Artikel-Nr.: DE20201227-Art.17-12-2020

Investitionsabkommen Europa-China

Durchbruch gegen den Trend

Der Europäischen Kommission gebührt ein großes Lob dafür, dass sie ein neues Investitionsabkommen mit China abgeschlossen hat. Europas aktive Diplomatie spielte bereits bei der jüngsten chinesischen Verpflichtung eine Rolle, bis 2060 Kohlenstoffneutralität zu erreichen – eine Entscheidung, der schnell das japanische Versprechen einer Dekarbonisierung bis 2050 folgte. Und nun konnte sie noch einen weiteren großen Erfolg erzielen, schreibt Jeffrey D. Sachs

Das neue europäisch-chinesische Investitionsabkommen wird Europa, China, der Welt und sogar den Vereinigten Staaten nützen – obwohl letztere davor gewarnt hatten. Insgesamt wird durch das Abkommen die Absicht der EU und Chinas verdeutlicht, weiterhin die wirtschaftlichen Beziehungen zu vertiefen. Jede Vertragspartei kann so einfacher in die Wirtschaft der jeweils anderen investieren. Während China vor einem Jahrzehnt grüner und digitaler Umstrukturierung der Wirtschaft steht, bekommt die europäische Industrie einen besseren Zugang zum enormen chinesischen Binnenmarkt – zu einer Zeit, in der Europa versucht, in diesen Bereichen technologisch an der Spitze zu bleiben.

  • Vordergründige Menschenrechtsrhetorik

Das Abkommen folgt auf die zutiefst falschen und sogar gefährlichen Versuche der Regierung von US-Präsident Trump, nicht nur die wirtschaftlichen Verbindungen zur chinesischen High-Tech-Industrie zu kappen, sondern auch Chinas Wachstum einzudämmen – durch die Bildung einer US-geführten Allianz, die, wenn es nach Trump geht, von der EU und den asiatisch-pazifischen Ländern wie Australien, Indien, Japan und Südkorea unterstützt werden sollte. Es könnte sein, dass die neue Biden-Regierung in dieselbe Richtung steuert, aber sicherlich mit mehr Geschick und weniger Bombast als Trump.

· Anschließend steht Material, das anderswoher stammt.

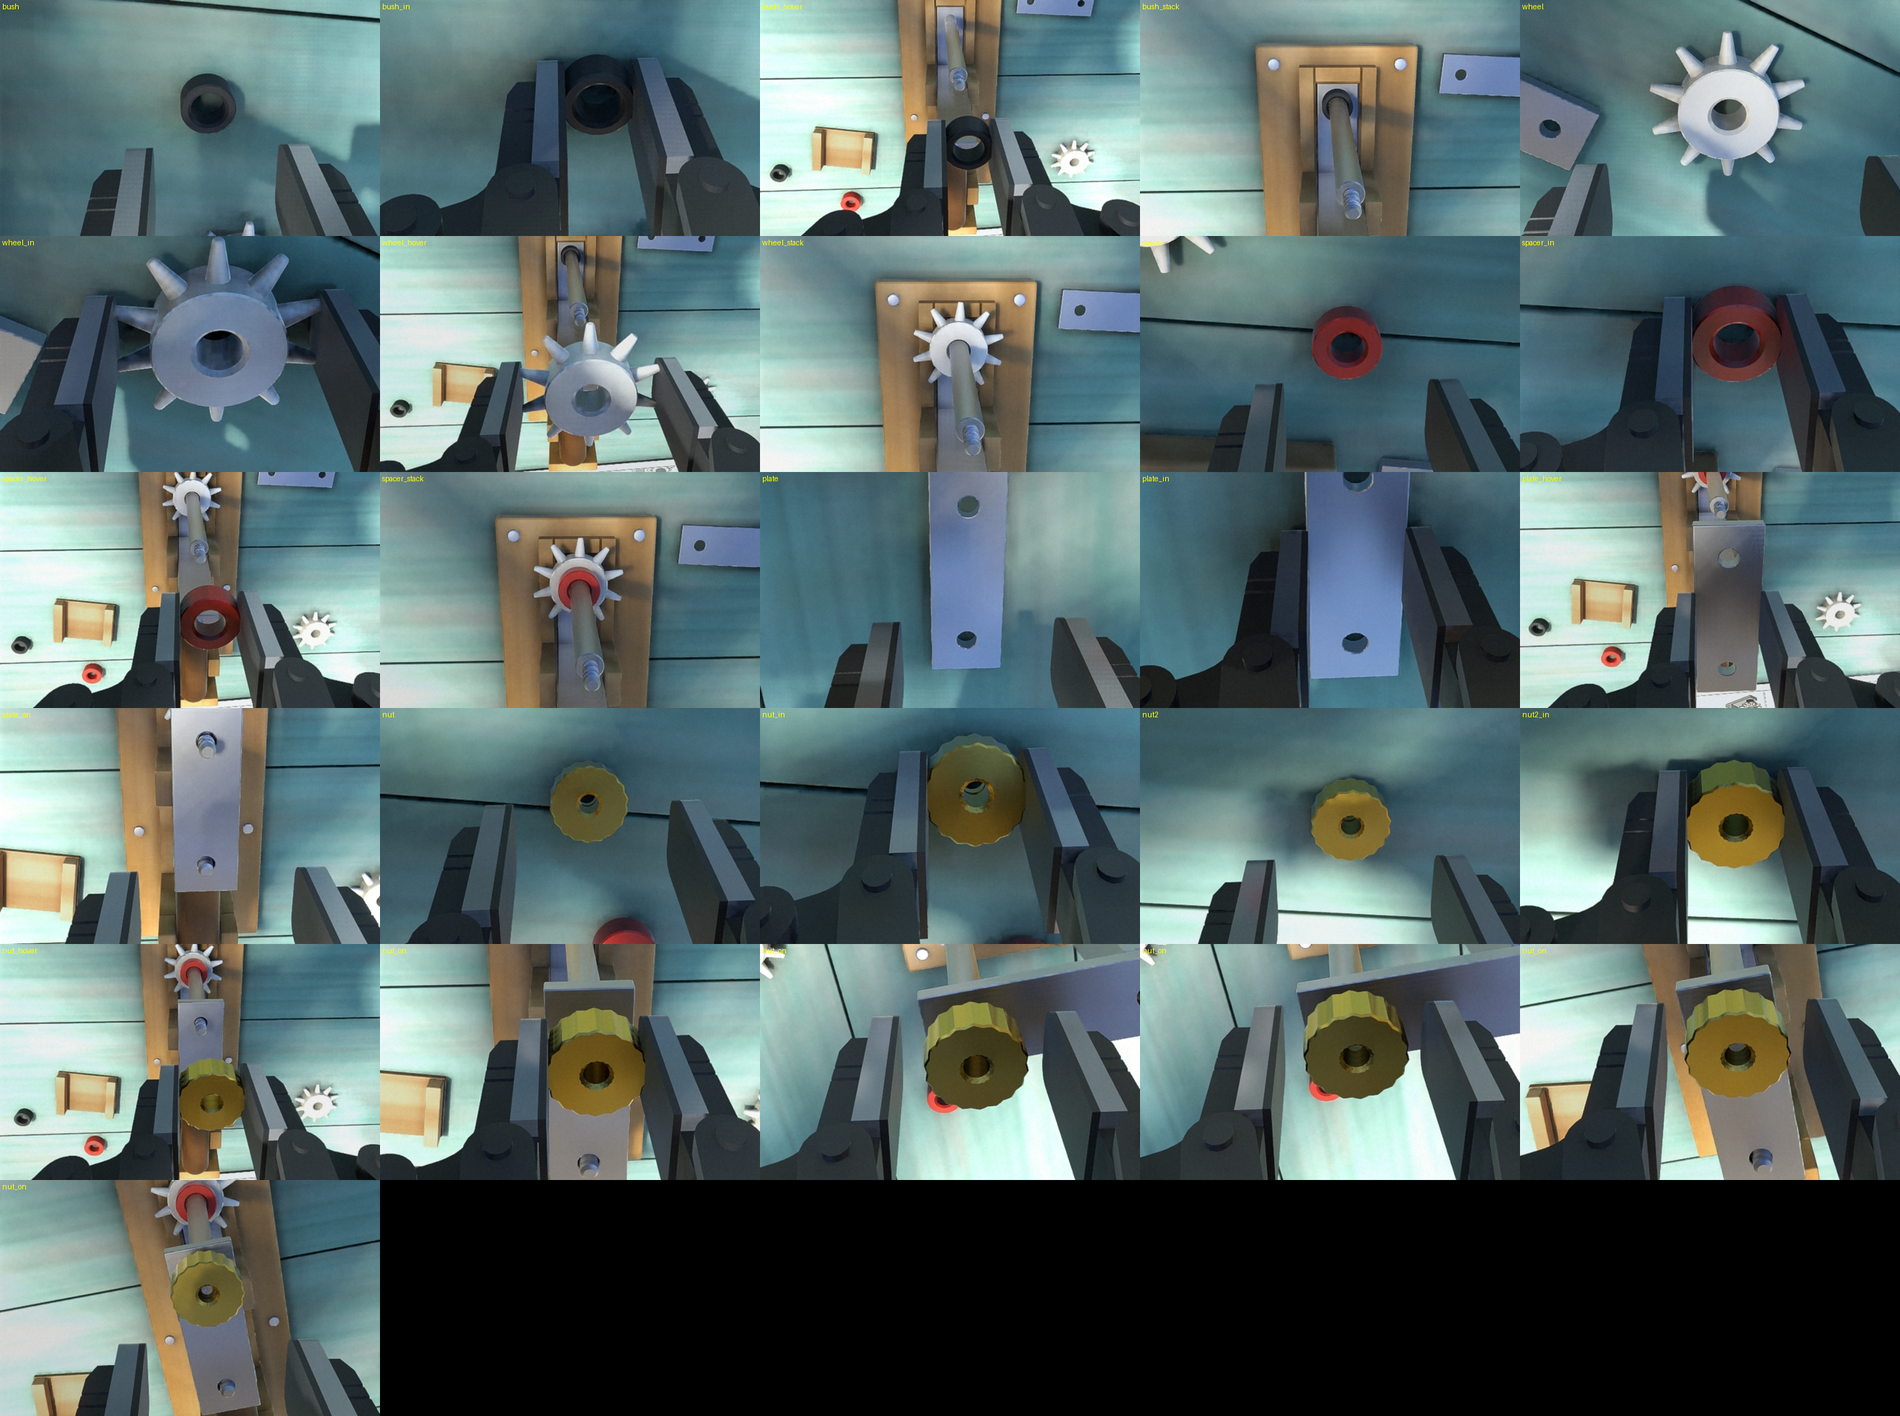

Vordergründig zielt die US-Politik – jedenfalls nach eigenen Angaben – darauf ab, Chinas Kriegslust und Menschenrechtsverletzungen einzudämmen. Aber dazu muss gesagt werden, dass dieses Ziel von einer parteiübergreifenden US-Außenpolitik verfolgt wird, die etwa 800 Übersee-Militärbasen unterhält und wiederholt illegale Kriege geführt, illegale unilaterale Sanktionen verhängt und sich auf andere Weise geweigert hat, die Charta der Vereinten Nationen sowie die Abkommen oder Entscheidungen des Sicherheitsrats zu respektieren. Da kann man sicherlich schwer argumentieren, der Kriegstreiber hier sei China.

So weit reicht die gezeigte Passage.